Lauren Fox matched Burney with a triple to left field after a Vanessa Flores flyout to begin the second frame. Fox touched home on the next at-bat to put the Orange on the board.
The bottom of the third mirrored the first two innings. Burney — who finished 2-for-4 — opened with a single, stole second and stole third, but a Taylor Davison pop out interspersed with two strikeouts from Harmony Jackson and Knight left her stranded in scoring position.
But the Great Danes began to pick up momentum at the top of the fourth. UAlbany’s Julia Pike laced a single down the left field line before Taylor Quinn reached on a fielder’s choice. Quinn took the gift and stole second on the subsequent at-bat.
With a runner in scoring position, Mary Kate Murray stepped to the plate and whacked an RBI single up the right field boundary, leveling the game. Though Murray never made it home, courtesy of a Deanna Grahek pop out, Syracuse head coach Shannon Doepking put Verni in to relieve Pengel.
The Orange and Great Danes sang the same song in the bottom of the fifth. Verni shut down three UAlbany hitters in a row before the Orange took the plate again. Rose Cano started the inning with a single to center field. Her pinch runner, Kendall Gaunt, advanced to second on a wild pitch, then third on a Burney groundout, but the effort amounted to nothing.
Following the fifth inning, Verni and UAlbany pitcher, Hayley Wieczerzak — who finished with 12 strikeouts — reduced the sixth, seventh and eighth innings to sequences of walks and routine outs. Only Verni let off a hit, a Quinn single on the second at-bat of the sixth. What began as an offensive battle turned into a question of who would break first.
The answer? Verni.
On a Katie Parisi double to left field in the top of the ninth inning, Kacey Conn scored. The Orange had no answer.
Game 2 began in the opposite fashion from the first. UAlbany pitcher Haily Errichiello shut down the Orange in the first two frames, her only slip up a Flores single to center.

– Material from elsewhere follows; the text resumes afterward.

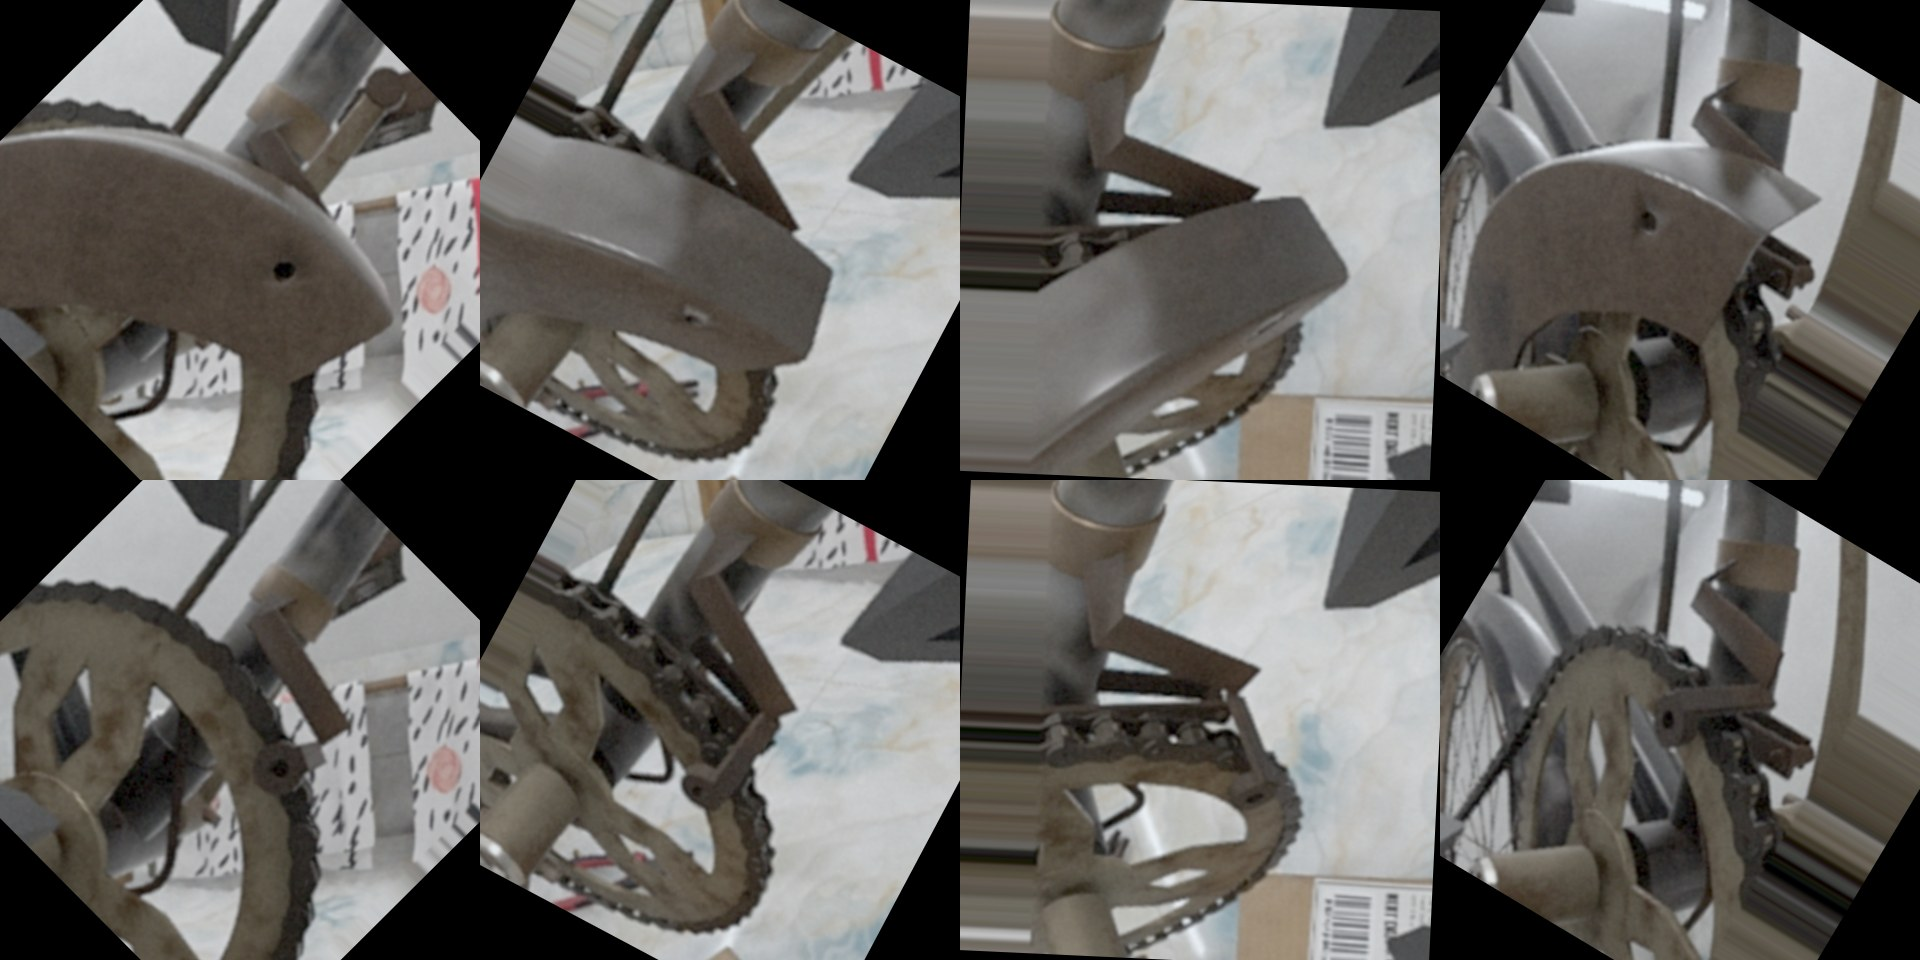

The Syracuse mound was a different story; Sydney Jackson struggled in her second start of the season.
Pike and Sara Anderson doubled on the first two at-bats, quickly making the first noise. Parisi’s subsequent single drove Anderson home.
Although Jackson closed out the inning without allowing the Great Danes to expand their lead, it was too little, too late. Doepking pulled her for Knight in the bottom of the second.

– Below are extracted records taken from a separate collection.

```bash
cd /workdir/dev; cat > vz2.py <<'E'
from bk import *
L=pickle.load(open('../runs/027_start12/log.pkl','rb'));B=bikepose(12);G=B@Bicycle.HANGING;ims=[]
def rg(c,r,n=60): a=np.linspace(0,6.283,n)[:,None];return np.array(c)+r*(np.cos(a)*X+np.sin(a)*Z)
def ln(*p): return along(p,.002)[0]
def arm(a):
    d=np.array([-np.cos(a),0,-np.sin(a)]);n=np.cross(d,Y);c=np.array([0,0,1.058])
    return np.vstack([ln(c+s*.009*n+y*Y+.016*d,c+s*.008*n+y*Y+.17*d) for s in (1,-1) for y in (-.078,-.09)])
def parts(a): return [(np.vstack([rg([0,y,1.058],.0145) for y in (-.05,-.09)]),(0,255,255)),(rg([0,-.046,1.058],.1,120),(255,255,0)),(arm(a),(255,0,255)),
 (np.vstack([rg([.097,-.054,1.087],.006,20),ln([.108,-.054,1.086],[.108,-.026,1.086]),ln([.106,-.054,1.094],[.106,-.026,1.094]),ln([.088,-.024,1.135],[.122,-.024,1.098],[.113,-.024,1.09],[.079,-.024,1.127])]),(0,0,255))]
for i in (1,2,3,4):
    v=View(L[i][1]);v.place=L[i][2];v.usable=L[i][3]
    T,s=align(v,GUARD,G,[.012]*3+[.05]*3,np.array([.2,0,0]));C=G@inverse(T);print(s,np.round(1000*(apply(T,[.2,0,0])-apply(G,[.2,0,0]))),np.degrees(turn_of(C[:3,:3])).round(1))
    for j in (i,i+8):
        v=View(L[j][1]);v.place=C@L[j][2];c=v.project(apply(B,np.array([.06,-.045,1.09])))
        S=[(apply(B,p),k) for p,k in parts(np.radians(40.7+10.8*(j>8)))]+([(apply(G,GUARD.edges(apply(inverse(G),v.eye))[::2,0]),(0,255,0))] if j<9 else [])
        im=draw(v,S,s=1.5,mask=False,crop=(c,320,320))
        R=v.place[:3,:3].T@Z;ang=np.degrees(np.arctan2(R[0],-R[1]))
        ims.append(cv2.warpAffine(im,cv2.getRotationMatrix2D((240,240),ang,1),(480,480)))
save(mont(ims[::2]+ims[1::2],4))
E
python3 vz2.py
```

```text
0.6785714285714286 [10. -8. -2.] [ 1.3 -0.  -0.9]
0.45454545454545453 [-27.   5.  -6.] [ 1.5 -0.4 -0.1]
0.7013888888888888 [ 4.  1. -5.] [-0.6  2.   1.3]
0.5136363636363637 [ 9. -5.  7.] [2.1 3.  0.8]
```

After a rocky second frame — where Knight walked two and Gaelen Kelly singled — her sister Mackenzie Knight kicked off the top of the third with a bunt single. Gabby Lantier reached courtesy of Mackenzie’s out at second, before Burney walked. A Peyton Schemmer strikeout loaded the tally to two, and the rally’s viability was threatened.
SU had seen this situation in the opening contest of Sunday’s doubleheader, leaving eight runners stranded across six innings.
But Knight had bail money. It’s what has delineated Syracuse’s wins from losses this year: A single player, typically Knight, stepping up to lead the team.
She launched a three-RBI homer — her sixth on the season — over the left field wall, and the Orange never looked back.
Knight never had to face more than four hitters in the final four innings. In fact, she only faced that tally once, in the bottom of the fifth when Pike got to first off a throwing error by Erika Zamora.
Aside from the one mishap, SU’s defense shut out UAlbany’s hitters in order, with Knight contributing three strikeouts in that span.
Errichiello achieved a similar feat, notching 1-2-3 innings in all but the fifth. Errichiello walked Mackenzie, who stole second, and Lantier followed with a single and second-base steal as well. Despite the Orange having two runners in scoring position, Errichiello got her team out of the jam nearly unscathed. SU resorted to a Madelyn Lopez sacrifice fly to bring in a run.
The Orange and Great Danes went 3-for-11 and 4-for-11 at the plate in the first three innings. In the last three, they went 1-for-12 and 0-for-13, respectively.
Knight’s homer ended the game where it stood, the most recent on a list of rescues.